Rabbi Marvin Hier of the Simon Wiesenthal Center is a veteran of similar bridge-building to the Arab world. “We’ve brought delegations to different parts of the Gulf, including Dubai, Abu Dhabi, and Bahrain, and we knew from these contacts that they were headed in this direction,” he says. “I have no doubt that Bahrain will soon follow, and the Saudis after that.
“When Trump held a conference in Bahrain, we had a minyan in a shul there that has been closed since 1948, and I davened from the amud there. The Chabad shaliach to Bahrain is teaching Hebrew to the son of Mohamed Alabbar, a real-estate tycoon whose company controls Dubai’s Burj Khalifa, which is the world’s tallest building.”
Visits have gone the other way as well, with Bahrain sending a large delegation to the Simon Wiesenthal Center in Los Angeles last year. “The Bahraini band played Hatikvah at an event we sponsored for L.A.’s Jewish community.” As to the temperature of the warming ties, Rabbi Hier is also optimistic. “I think this will be a warm peace.”

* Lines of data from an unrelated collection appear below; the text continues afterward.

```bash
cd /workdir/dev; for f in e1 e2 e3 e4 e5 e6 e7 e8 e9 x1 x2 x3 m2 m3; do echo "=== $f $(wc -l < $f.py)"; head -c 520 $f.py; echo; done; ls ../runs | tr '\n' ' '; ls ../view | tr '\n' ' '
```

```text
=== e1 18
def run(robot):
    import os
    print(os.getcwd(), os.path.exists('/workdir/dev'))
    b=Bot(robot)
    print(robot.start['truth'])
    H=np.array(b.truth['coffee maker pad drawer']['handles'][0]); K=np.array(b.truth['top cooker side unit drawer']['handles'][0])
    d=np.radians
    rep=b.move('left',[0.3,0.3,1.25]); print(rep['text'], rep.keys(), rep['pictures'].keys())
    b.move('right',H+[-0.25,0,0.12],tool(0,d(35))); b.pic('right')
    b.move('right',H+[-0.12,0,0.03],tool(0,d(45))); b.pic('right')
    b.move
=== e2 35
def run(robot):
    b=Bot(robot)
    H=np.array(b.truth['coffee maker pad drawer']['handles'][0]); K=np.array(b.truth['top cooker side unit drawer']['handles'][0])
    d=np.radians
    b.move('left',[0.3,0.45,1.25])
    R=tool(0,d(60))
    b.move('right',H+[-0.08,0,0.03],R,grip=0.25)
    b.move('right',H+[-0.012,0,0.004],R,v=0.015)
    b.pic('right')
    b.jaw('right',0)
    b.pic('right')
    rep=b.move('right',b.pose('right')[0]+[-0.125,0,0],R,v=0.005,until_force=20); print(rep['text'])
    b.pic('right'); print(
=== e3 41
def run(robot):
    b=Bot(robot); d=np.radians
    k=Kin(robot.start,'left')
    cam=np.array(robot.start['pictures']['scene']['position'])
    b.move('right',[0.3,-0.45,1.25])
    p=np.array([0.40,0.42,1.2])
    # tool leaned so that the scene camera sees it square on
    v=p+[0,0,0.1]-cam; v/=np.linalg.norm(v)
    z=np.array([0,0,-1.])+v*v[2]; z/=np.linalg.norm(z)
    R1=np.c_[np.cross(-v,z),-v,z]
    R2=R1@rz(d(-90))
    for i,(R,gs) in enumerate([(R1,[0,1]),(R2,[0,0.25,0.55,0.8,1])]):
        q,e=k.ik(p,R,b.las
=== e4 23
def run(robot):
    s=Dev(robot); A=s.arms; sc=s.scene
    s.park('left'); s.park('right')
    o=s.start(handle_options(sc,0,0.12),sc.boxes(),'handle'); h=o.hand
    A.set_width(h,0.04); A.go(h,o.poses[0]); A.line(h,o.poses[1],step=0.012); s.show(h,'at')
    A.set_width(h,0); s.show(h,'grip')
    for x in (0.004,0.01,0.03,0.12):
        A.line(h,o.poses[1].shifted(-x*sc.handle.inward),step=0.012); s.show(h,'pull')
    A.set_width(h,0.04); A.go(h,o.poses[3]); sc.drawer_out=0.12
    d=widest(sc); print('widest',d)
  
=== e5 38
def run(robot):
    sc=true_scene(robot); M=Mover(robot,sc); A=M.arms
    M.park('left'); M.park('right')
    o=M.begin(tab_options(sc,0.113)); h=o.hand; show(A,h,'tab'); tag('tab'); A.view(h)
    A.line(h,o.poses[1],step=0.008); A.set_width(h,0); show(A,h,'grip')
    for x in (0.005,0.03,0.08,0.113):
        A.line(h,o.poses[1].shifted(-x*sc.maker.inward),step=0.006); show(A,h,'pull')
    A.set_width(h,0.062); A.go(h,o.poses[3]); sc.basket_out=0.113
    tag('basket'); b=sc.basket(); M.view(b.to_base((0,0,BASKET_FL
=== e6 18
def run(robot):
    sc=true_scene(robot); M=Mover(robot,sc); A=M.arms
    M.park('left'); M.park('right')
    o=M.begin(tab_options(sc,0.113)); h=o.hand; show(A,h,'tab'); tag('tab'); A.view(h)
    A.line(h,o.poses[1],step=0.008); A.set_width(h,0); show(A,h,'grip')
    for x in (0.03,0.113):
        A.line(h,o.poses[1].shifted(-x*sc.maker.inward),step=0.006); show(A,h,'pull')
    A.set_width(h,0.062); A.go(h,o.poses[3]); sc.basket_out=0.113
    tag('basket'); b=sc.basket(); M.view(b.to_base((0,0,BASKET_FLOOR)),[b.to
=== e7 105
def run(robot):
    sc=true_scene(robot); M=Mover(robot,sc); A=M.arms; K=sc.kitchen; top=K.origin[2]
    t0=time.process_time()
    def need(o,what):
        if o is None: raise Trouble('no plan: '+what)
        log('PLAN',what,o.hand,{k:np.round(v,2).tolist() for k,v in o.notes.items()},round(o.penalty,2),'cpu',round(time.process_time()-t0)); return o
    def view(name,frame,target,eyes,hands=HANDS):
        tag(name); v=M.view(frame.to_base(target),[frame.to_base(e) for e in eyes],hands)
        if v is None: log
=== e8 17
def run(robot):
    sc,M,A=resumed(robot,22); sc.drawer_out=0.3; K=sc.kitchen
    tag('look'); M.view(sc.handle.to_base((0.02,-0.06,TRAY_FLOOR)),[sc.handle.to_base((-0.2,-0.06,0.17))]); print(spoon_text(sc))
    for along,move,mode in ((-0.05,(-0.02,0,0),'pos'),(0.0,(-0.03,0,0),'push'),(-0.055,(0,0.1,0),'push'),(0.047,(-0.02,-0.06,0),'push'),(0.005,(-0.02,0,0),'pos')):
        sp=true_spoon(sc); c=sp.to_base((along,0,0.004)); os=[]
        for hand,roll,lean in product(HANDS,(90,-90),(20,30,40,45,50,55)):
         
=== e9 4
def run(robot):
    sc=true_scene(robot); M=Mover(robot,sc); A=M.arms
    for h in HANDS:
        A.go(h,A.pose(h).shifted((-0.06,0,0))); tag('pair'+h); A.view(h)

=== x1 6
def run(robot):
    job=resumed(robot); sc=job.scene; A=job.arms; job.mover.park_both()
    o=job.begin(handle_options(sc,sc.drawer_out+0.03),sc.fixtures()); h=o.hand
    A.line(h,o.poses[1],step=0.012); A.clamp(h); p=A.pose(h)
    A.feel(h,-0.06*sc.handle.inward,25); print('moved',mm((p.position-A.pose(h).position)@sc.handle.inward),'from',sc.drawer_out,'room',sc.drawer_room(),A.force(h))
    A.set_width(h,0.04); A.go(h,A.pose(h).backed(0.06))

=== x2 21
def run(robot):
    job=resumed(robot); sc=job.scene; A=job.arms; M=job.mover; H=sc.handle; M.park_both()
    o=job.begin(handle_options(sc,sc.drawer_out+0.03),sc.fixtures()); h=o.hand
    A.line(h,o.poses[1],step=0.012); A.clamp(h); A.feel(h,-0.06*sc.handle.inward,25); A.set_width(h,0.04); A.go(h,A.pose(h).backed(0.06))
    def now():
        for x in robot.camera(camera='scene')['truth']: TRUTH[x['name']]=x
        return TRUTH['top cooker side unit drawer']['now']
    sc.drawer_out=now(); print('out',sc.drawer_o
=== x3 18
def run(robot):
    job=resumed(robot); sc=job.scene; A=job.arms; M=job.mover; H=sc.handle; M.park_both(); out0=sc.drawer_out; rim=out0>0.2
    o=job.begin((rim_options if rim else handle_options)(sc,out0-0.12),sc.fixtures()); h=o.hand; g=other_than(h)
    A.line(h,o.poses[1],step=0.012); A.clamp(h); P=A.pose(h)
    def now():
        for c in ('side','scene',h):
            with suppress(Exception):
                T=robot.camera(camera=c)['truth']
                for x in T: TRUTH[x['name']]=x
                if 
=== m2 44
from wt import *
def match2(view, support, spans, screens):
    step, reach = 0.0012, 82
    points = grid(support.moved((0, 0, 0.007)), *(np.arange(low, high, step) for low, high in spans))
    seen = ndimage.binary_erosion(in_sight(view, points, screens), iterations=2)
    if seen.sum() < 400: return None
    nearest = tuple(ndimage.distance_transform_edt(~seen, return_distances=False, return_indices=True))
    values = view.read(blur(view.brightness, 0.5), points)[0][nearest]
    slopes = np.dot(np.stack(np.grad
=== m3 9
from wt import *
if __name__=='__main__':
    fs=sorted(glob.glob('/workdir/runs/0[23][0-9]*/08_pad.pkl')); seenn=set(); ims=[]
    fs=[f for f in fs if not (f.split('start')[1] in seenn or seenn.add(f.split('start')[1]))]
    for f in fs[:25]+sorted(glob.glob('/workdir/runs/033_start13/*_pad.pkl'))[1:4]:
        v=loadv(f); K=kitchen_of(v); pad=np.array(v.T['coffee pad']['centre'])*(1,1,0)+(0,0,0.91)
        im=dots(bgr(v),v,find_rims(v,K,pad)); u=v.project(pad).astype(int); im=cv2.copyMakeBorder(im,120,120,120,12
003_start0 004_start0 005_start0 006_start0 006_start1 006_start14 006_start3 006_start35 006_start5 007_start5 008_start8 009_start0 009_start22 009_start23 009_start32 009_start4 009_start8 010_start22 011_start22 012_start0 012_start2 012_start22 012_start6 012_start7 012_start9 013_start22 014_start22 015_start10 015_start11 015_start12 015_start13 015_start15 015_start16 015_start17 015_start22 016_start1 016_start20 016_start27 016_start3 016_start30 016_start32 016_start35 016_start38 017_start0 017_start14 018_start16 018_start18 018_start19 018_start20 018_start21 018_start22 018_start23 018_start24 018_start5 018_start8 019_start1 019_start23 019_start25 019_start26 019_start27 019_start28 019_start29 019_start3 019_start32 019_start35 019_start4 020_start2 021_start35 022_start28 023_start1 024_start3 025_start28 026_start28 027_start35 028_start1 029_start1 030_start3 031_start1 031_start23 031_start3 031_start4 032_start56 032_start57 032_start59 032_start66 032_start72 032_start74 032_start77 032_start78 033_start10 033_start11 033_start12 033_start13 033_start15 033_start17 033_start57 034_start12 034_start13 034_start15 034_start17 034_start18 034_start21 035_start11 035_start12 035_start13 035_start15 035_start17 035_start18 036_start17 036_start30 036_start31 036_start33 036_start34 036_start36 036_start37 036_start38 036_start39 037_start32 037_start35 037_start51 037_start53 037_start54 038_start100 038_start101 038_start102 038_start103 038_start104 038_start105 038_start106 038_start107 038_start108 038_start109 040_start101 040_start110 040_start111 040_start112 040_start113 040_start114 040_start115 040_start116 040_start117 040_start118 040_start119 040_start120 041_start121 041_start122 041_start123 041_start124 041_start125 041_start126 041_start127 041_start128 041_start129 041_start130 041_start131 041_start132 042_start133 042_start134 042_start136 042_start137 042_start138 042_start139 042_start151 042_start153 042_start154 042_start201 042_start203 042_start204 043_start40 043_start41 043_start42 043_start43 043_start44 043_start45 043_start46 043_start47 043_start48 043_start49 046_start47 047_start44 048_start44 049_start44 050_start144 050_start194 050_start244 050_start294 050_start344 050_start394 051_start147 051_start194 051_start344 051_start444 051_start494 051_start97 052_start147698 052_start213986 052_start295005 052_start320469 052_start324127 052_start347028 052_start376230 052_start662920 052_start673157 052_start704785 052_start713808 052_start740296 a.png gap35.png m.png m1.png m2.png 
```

The thrill of the historic breakthrough is still evident when the Trump administration figure says that “the next deal might be sooner than you think. With each deal, the next becomes more likely, and the UAE ought to be pleased, because it’s been received beautifully around the world.”
In the meantime, for both Bibi and Trump, the afterglow is providing a welcome political boost, as well as a replacement for the vanished annexation project. The brash princelings, tycoons, and spymasters in Washington, the Gulf, and Israel are doubtless planning the next diplomatic coup.
And the remote communities of the West Bank wait their turn again as the Middle East is remade.